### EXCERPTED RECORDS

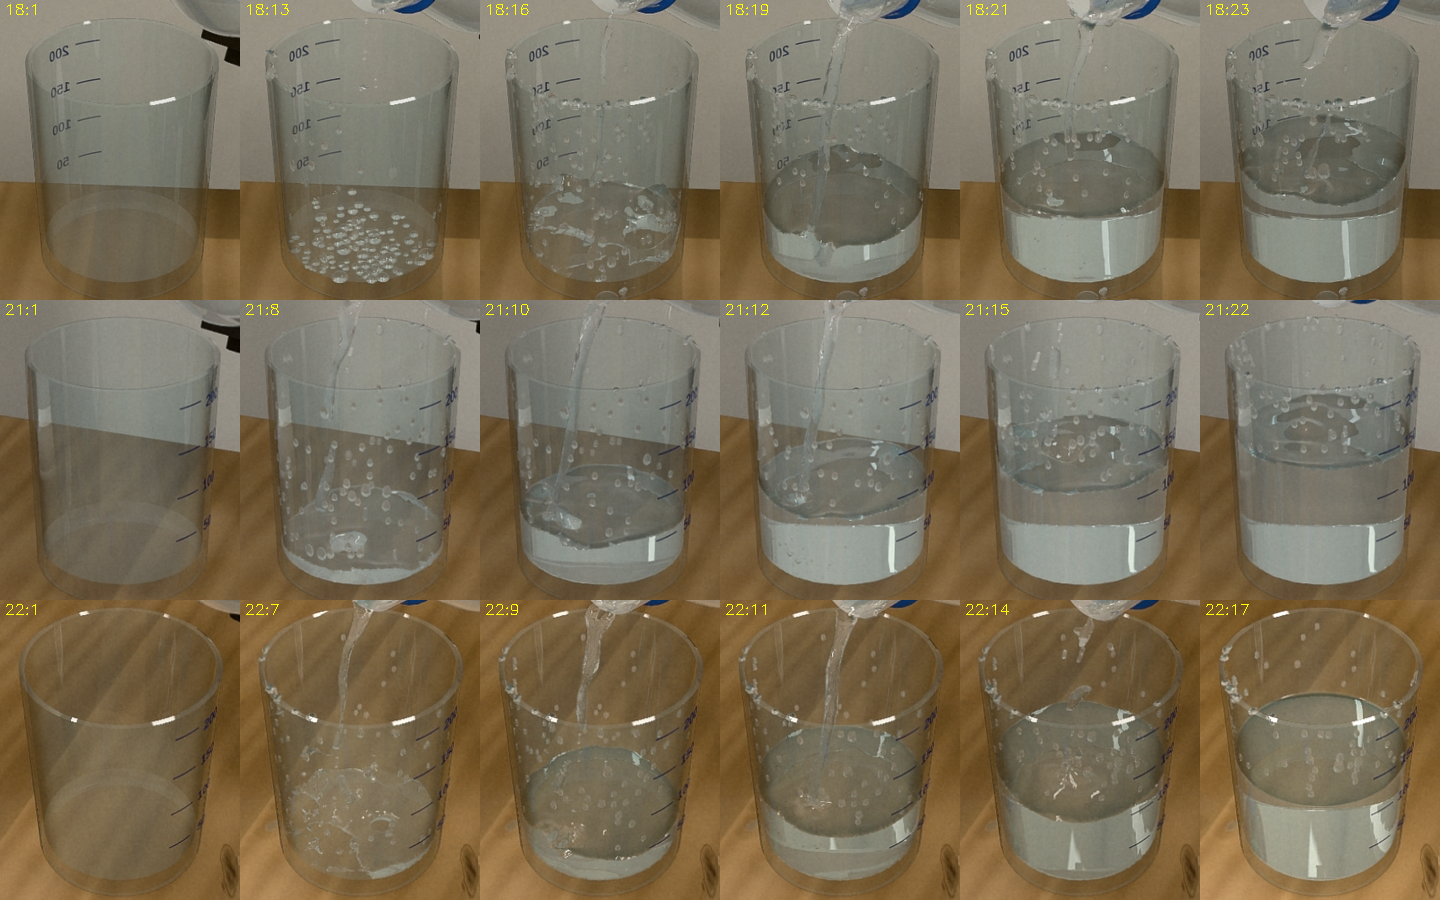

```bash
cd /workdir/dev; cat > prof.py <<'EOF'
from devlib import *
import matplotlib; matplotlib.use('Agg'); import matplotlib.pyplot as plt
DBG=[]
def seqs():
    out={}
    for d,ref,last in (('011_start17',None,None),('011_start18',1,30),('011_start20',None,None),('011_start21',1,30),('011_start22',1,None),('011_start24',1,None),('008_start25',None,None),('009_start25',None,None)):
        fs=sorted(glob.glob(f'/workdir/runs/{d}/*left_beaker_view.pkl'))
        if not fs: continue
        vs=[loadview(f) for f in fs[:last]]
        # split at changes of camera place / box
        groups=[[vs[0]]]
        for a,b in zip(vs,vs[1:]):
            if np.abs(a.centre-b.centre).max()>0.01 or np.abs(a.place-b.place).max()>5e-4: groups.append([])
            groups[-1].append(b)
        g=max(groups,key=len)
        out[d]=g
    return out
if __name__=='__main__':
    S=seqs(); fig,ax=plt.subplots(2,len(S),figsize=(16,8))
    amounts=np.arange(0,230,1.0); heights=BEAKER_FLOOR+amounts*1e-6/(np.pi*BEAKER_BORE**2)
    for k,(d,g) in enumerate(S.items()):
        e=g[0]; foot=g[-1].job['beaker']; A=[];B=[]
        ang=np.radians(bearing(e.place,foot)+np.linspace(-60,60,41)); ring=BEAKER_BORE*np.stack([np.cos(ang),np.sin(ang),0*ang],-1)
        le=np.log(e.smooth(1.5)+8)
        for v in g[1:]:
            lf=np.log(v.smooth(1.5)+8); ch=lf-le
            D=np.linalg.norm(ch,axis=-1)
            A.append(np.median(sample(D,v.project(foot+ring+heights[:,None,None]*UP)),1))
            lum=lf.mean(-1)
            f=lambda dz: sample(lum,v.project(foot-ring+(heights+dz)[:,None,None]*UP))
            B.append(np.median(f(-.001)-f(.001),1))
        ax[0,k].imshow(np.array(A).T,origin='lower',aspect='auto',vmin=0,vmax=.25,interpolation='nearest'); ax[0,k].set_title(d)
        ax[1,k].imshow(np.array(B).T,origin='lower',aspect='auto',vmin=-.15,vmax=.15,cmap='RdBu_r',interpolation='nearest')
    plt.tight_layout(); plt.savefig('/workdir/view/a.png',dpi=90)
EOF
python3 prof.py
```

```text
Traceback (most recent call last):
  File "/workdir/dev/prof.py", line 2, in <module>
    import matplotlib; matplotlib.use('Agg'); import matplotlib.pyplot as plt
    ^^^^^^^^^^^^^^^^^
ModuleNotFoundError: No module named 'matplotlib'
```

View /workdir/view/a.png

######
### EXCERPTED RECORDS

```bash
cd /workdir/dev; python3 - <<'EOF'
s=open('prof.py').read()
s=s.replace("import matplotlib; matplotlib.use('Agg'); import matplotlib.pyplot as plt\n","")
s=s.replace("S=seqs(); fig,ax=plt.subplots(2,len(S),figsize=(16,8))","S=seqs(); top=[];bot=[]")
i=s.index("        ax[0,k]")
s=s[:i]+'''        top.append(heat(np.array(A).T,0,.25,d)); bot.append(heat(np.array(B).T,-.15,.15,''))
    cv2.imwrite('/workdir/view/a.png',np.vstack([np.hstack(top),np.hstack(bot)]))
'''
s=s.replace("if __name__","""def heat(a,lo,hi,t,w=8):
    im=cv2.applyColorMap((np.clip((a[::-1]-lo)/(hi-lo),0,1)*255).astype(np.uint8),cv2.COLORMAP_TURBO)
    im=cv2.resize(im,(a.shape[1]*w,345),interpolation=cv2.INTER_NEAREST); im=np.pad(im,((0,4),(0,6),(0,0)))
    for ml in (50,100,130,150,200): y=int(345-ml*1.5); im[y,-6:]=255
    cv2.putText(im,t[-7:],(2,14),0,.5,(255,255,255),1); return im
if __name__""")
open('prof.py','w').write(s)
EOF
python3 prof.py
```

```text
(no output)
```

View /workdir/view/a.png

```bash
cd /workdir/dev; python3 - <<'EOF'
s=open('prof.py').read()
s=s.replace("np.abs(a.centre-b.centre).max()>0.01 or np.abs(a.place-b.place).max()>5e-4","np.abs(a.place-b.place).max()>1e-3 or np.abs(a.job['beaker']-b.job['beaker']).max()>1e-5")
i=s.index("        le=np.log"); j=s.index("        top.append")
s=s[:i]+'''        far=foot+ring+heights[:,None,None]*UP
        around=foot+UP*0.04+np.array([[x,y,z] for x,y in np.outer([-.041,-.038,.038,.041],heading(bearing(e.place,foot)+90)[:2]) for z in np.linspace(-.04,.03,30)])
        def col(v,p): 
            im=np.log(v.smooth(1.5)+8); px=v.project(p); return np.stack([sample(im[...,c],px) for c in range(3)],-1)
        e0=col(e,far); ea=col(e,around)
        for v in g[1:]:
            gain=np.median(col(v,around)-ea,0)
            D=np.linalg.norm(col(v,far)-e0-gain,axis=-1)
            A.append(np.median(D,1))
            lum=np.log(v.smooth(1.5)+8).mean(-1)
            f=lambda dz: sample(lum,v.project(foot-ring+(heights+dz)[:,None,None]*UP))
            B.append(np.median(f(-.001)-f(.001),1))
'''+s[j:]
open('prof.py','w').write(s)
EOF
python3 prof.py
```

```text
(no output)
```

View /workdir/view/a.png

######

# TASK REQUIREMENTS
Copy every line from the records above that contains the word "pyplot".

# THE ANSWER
import matplotlib; matplotlib.use('Agg'); import matplotlib.pyplot as plt
    import matplotlib; matplotlib.use('Agg'); import matplotlib.pyplot as plt
s=s.replace("import matplotlib; matplotlib.use('Agg'); import matplotlib.pyplot as plt\n","")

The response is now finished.